I'm better off alone. :)

4) COME ON. SMILE. YOU'RE CUTE WHEN YOU DO!
*smiles*

5) PLEASE DO MY MATH HOMEWORK TOO!
If i have the time, I will. Promise.

6) WTF YOU THINK I'M SO FREE IS IT?!
Probably more free than I am.

7) I AM SO BLESSED TO HAVE SOMEONE LIKE YOU.
Yay Thank you!

8) WHY DOES MONDAY COME BEFORE TUESDAY?
Same reason as why Sunday comes before Monday?

9) I HAVE TWO TICKETS TO THE LINKIN PARK CONCERT. WANNA COME WITH ME?
sure! when's the concert?

10) YOU ARE ONE OF THE MOST SPECIAL PEOPLE IN MY LIFE. DID YOU KNOW THAT?
hmmm okay, but why?

11) I THINK I'M FALLING FOR YOU..
Better not to.

12) I CAN'T SMILE WITHOUT YOU.
We don't need smiles all the time in life, do we?

13) THANK YOU FOR EVERYTHING, BUT YOU JUST AREN'T HIM/HER
...  

14) NOTHING!
okay...

15) WHATS YOUR MOBILE NUMBER?
97930361

16) CAN I HAVE THIS?
yeah sure.

17) MAY I ESCORT YOU?
where to?

18) DO YOU STILL LOVE HER (HIM) TILL NOW?
what do you think?

19) YOU'RE EVERYTHING, EVERYTHING ALL I WANT
You want very little, then.

20) WHEN WILL I GET YOUR SWEET EYES?
Ha, maybe never. :)
 
 
gingerlaughs

It's a cold and gloomy day!

Three camps on and having made many new friends, it's a pity I have to miss the union camp due to quarantine and flu-like symptoms. Next week I'm so gonna chiong for RAG once I'm well, up and about! Oh, and I do hope that Sports Camp 2 would materialise, and that we would get to try Cosplay! Sports camp was the BEST, don't doubt! ZOVB balls, Woof balls, G-max, night cycling, banana boat, knee wakeboarding, they've got everything! Oh maybe I will go for Vball Club activities too!

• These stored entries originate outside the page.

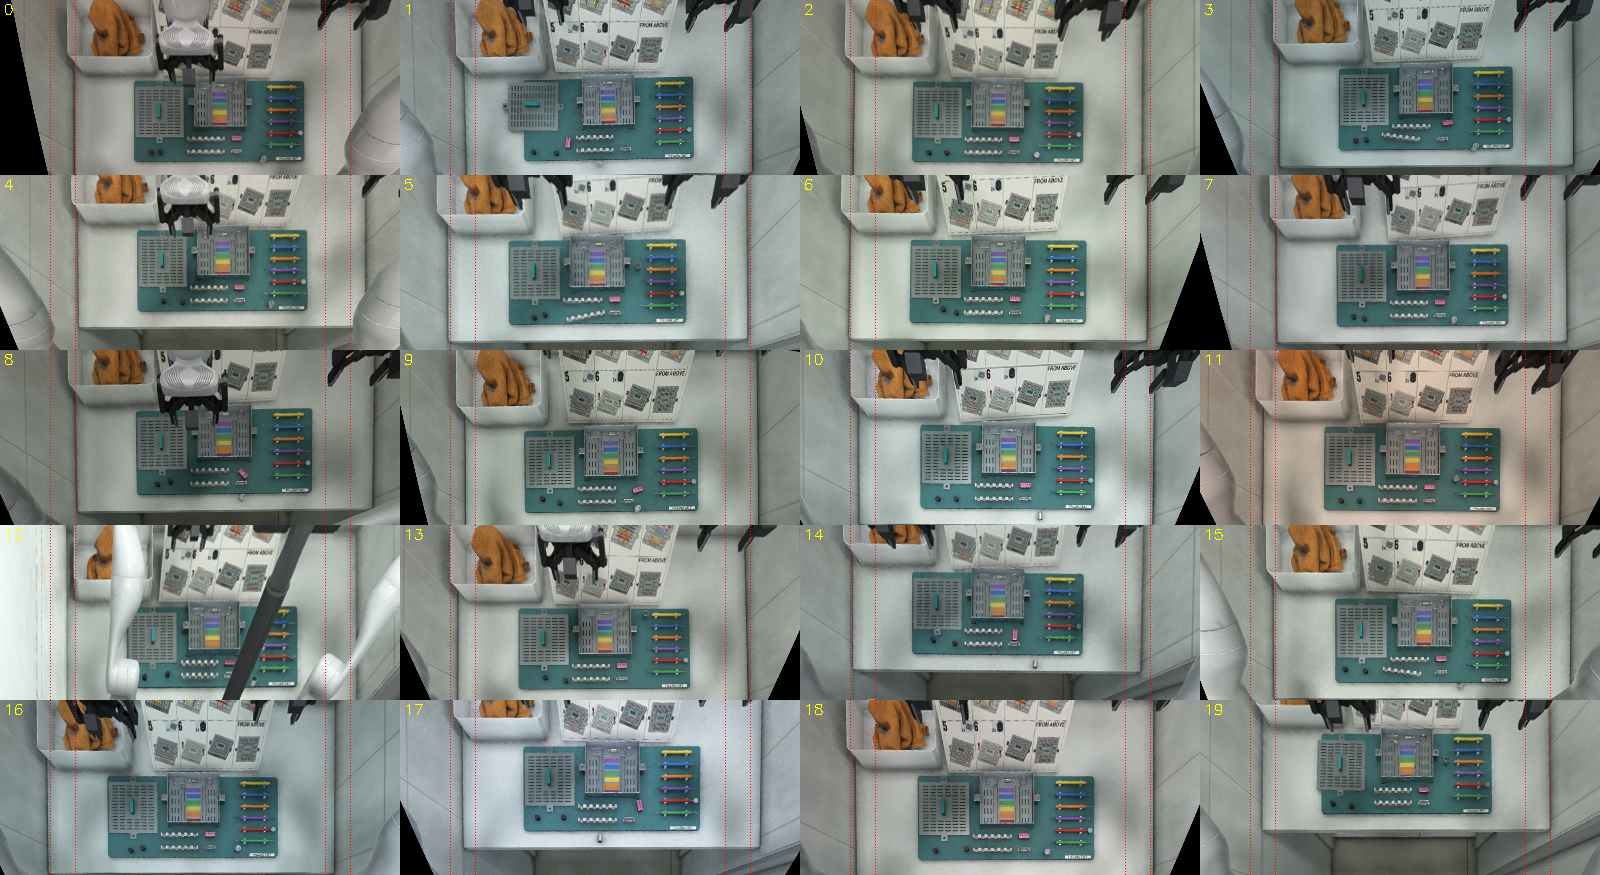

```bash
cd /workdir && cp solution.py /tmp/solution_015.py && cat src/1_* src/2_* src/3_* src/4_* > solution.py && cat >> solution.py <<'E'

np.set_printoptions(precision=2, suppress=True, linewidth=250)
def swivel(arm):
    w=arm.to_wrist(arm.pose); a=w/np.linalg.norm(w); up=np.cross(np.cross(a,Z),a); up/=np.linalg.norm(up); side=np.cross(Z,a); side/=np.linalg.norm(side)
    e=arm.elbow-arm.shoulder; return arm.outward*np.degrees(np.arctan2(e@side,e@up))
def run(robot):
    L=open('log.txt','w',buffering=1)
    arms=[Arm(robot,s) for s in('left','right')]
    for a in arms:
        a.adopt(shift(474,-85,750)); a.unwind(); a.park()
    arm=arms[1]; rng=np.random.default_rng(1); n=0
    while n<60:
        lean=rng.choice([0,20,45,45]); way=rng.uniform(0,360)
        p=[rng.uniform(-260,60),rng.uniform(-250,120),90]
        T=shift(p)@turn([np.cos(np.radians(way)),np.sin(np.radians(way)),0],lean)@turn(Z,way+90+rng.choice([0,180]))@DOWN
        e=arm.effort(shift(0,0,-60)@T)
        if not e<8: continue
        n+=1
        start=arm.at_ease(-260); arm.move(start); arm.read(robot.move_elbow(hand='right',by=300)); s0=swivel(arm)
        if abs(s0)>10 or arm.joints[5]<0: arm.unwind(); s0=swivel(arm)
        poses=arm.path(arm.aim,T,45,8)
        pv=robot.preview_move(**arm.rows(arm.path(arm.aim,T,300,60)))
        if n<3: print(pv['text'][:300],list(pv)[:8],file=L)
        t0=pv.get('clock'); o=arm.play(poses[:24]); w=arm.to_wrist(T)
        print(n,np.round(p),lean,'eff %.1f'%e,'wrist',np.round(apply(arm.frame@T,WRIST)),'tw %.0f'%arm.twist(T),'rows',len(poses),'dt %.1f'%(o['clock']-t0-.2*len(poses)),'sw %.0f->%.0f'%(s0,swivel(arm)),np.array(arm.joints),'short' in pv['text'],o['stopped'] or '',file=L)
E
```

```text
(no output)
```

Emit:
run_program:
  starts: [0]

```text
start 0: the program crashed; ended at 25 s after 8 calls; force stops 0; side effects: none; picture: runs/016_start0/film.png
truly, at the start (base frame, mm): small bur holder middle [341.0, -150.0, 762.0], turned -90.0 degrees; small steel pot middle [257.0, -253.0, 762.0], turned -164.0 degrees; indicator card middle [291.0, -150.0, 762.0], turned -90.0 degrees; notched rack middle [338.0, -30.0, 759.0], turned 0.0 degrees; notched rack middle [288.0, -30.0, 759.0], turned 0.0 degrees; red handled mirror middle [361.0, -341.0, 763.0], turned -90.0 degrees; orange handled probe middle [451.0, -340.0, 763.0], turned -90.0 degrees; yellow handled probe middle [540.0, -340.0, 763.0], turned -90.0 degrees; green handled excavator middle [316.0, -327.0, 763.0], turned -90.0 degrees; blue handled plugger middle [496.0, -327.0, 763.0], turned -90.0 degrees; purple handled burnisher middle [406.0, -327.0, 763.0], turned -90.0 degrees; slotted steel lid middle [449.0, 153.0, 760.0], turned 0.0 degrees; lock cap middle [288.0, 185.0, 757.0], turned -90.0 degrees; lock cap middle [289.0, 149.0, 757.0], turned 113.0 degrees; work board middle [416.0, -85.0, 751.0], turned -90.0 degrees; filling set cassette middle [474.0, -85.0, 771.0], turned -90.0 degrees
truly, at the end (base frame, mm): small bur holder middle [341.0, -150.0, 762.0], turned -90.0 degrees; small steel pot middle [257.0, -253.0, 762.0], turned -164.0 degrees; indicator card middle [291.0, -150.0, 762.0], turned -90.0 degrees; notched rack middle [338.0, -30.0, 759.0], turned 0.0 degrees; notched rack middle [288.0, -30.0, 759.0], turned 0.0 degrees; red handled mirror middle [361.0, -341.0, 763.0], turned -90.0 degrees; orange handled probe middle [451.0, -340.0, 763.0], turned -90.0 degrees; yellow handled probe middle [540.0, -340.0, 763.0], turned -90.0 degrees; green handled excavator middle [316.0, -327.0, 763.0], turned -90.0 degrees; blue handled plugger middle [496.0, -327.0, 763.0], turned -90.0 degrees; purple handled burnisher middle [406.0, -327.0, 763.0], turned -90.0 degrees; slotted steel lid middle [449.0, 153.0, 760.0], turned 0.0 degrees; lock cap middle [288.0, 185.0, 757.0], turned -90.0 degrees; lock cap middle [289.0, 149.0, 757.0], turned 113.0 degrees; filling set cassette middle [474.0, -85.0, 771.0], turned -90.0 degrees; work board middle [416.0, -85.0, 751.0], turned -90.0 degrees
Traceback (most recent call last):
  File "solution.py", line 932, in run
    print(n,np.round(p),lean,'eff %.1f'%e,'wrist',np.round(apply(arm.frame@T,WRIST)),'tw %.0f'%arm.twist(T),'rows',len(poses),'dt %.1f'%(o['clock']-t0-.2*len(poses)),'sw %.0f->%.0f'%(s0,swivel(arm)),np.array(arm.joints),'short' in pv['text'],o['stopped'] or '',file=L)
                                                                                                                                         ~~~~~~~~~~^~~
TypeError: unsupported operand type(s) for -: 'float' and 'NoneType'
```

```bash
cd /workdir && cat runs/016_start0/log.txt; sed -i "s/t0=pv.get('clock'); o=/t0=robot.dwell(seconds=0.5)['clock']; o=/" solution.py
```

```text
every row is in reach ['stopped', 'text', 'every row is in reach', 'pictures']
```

Lastly, I'm gonna stay at Temasek Hall! :D Exciting no?

Perhaps it's the heart that ran cold,
but that sunshine that radiates from the core hasn't been felt in a long while.
I doubt I have the capabilities, anyhow
.
 
 
gingerlaughs
02 July 2009 @ 11:59 pm

Nothing much, I just hope that there wouldn't be anymore H1N1 cases. My friends and myself included.